The key difference that monads bring to the table is (>>=) :: Monad m => m a -> (a -> m b) -> m a, or, alternatively, join :: Monad m => m (m a). Note that whenever you have x <- y inside do notation, you're using >>=. These say that monads allow you to use a value "inside" a monad to produce a new monad, "dynamically". This cannot be done with an Applicative. Examples:
-- parse two in a row of the same character
char >>= \c1 ->
char >>= \c2 ->
guard (c1 == c2) >>
return c1
-- parse a digit followed by a number of chars equal to that digit
-- assuming: 1) `digit`s value is an Int,
-- 2) there's a `manyN` combinator
-- examples: "3abcdef" -> Just {rest: "def", chars: "abc"}
-- "14abcdef" -> Nothing
digit >>= \d ->
manyN d char
-- note how the value from the first parser is pumped into
-- creating the second parser
-- creating 'half' of a cartesian product
[1 .. 10] >>= \x ->
[1 .. x] >>= \y ->
return (x, y)
Lastly, Applicatives enable lifted function application as mentioned by #WillNess.

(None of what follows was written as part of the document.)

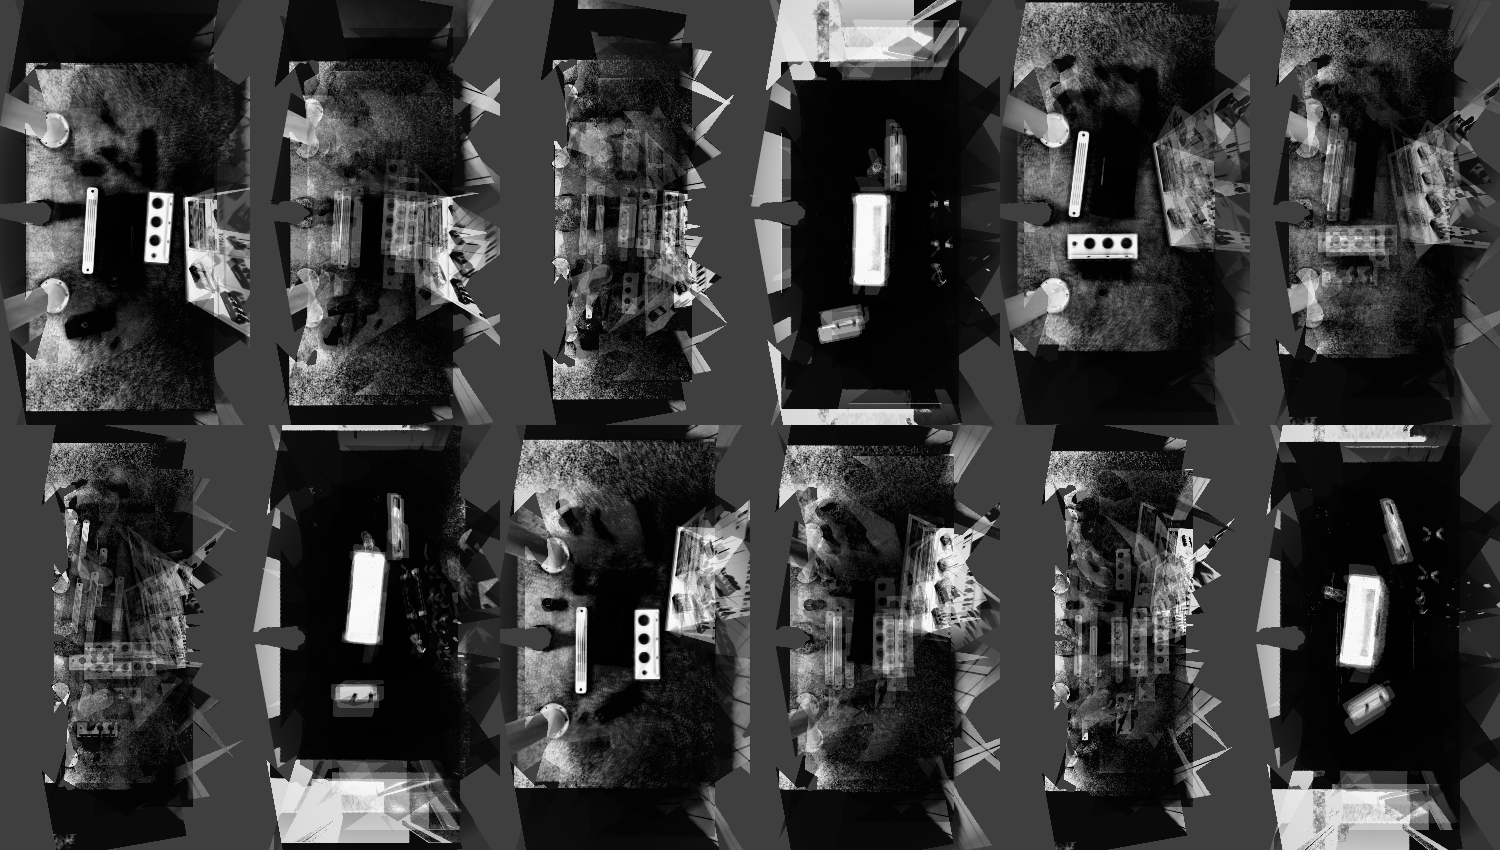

To try to get an idea of what the "intermediate" results look like, you can look at the parallels between normal and lifted function application. Assuming add2 = (+) :: Int -> Int -> Int:
-- normal function application
add2 :: Int -> Int -> Int
add2 3 :: Int -> Int
(add2 3) 4 :: Int
-- lifted function application
pure add2 :: [] (Int -> Int -> Int)
pure add2 <*> pure 3 :: [] (Int -> Int)
pure add2 <*> pure 3 <*> pure 4 :: [] Int
-- more useful example
[(+1), (*2)]
[(+1), (*2)] <*> [1 .. 5]
[(+1), (*2)] <*> [1 .. 5] <*> [3 .. 8]
Unfortunately, you can't meaningfully print the result of pure add2 <*> pure 3 for the same reason that you can't for add2 ... frustrating. You may also want to look at the Identity and its typeclass instances to get a handle on Applicatives.